In the preface of The Address of the Eye (1992), Vivian Sobchack demands an opening towards phenomenology, a need to transcend the psychoanalytic and Marxist perspectives that had dominated film theory until then, and that had “obscured the dynamic, synoptic, and lived-body situation of both the spectator and the film” (1992, xvi). Through the work of Maurice Merleau-Ponty, Sobchack led a cinematographic way of thinking focused on affect—and in consonance with the “affective turn” that has been bolstered by the Humanities since the 1990s—, in which the experience of looking, hearing and feeling a film gained protagonism. In her denouncement of “the neglect of the body and embodied perception in film theory” and her claim to understand the skin as a “field of rich semantic references” (Elsaesser and Hagener 2015, 111), Sobchack challenged the “ocularcentrism” and the disembodiment of theory, which positioned thinkers in the role of mere brains and eyes in a vat.

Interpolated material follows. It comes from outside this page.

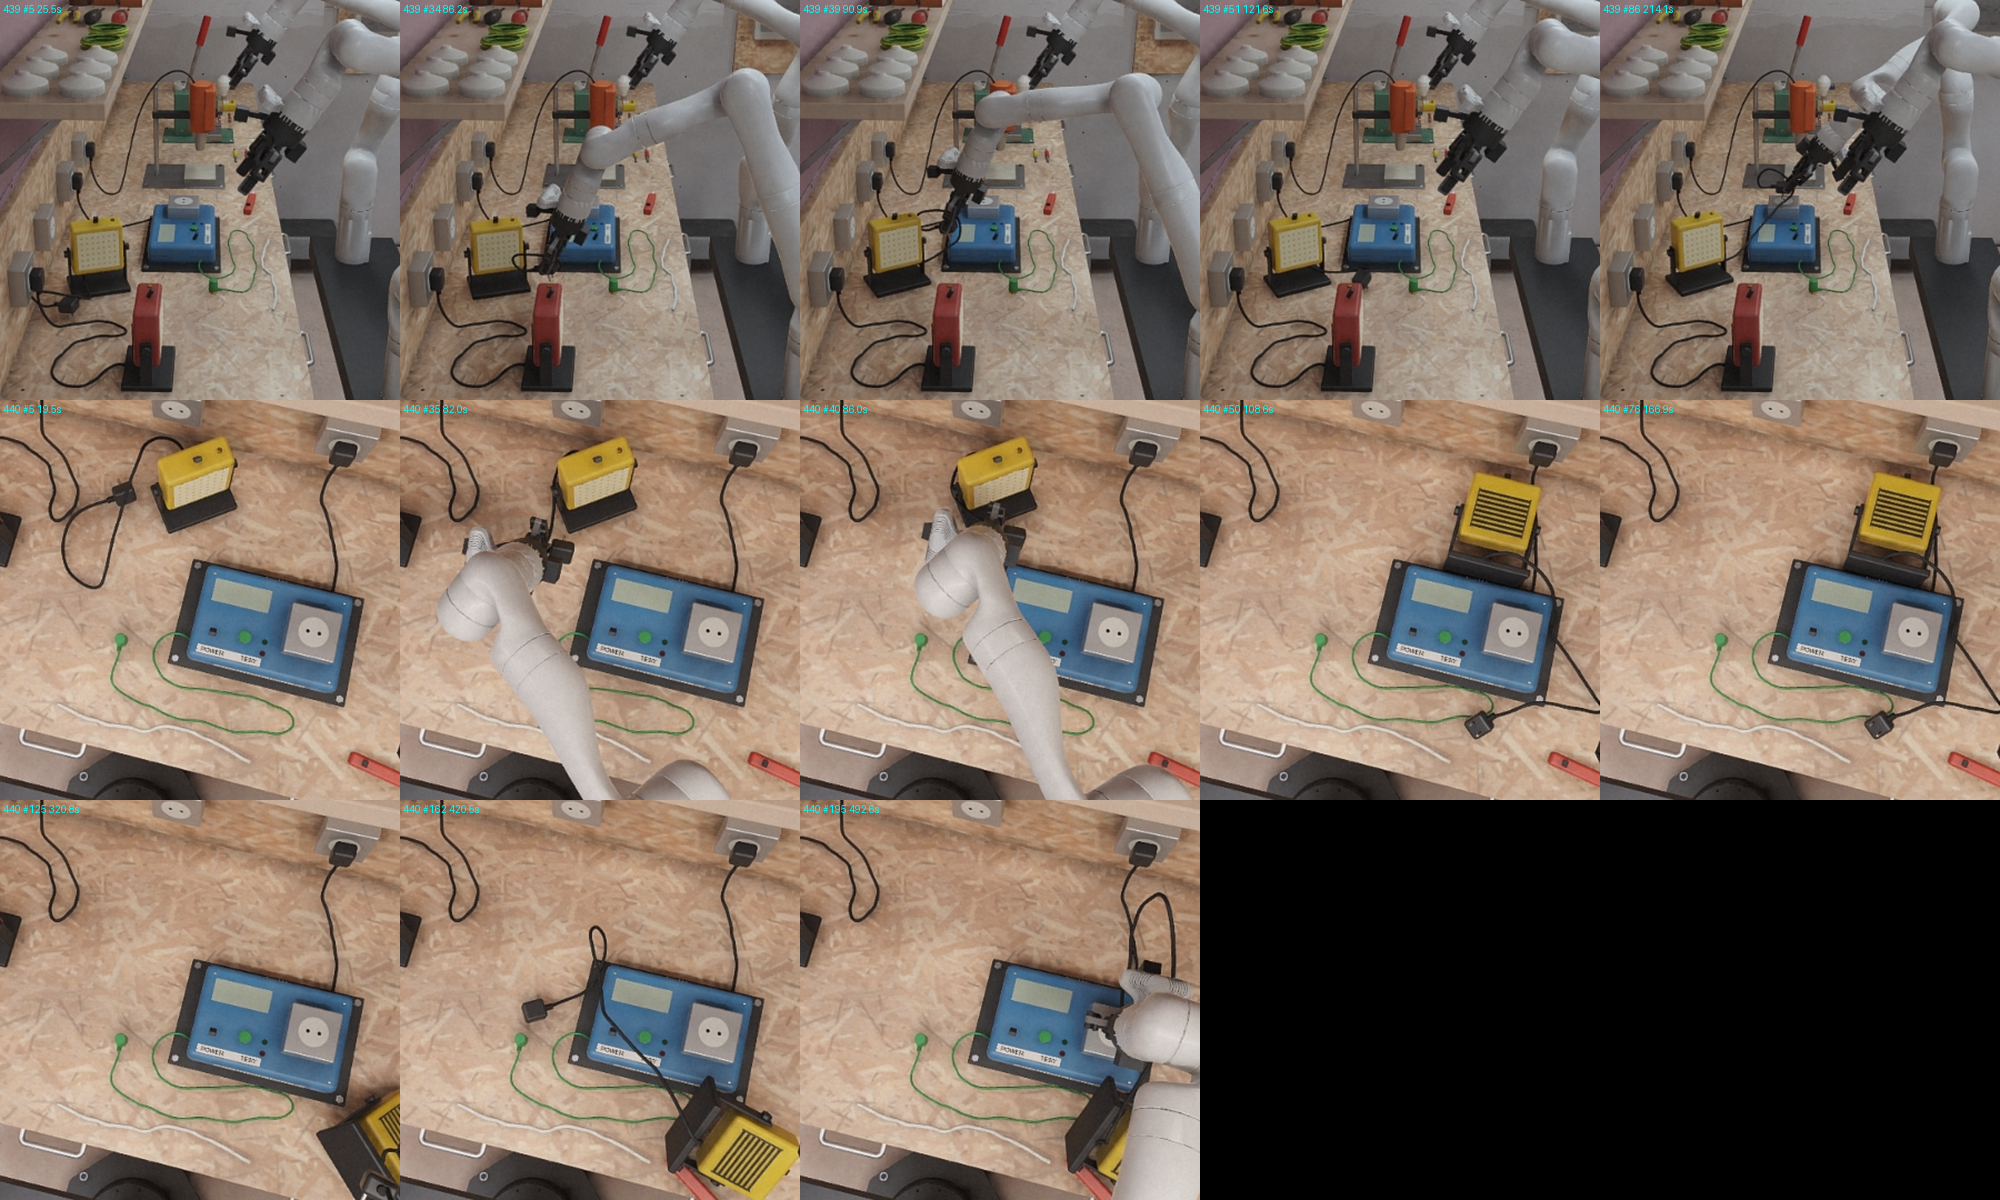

A decade after this book, Sobchack herself elaborated on her reflections in Carnal Thoughts: Embodiment and Moving Image Culture (2004), in which the essay “What my fingers knew: The Cinesthetic Subject, or Vision in the Flesh” stood out both as concretization of her most significant contributions, and as an illustrious example of phenomenological thinking in action. Through a handful of images from The Piano (Jane Campion, 1993)—in particular, its beginning, through Ada’s fingers, and the moment where Baines touches her skin through a hole in her stocking—, the author works with images that touch the audience’s bodies in an affective way, or that make that body feel synesthetically, instead of merely adding to the mise-en-scène, characterization or stimmung of a film.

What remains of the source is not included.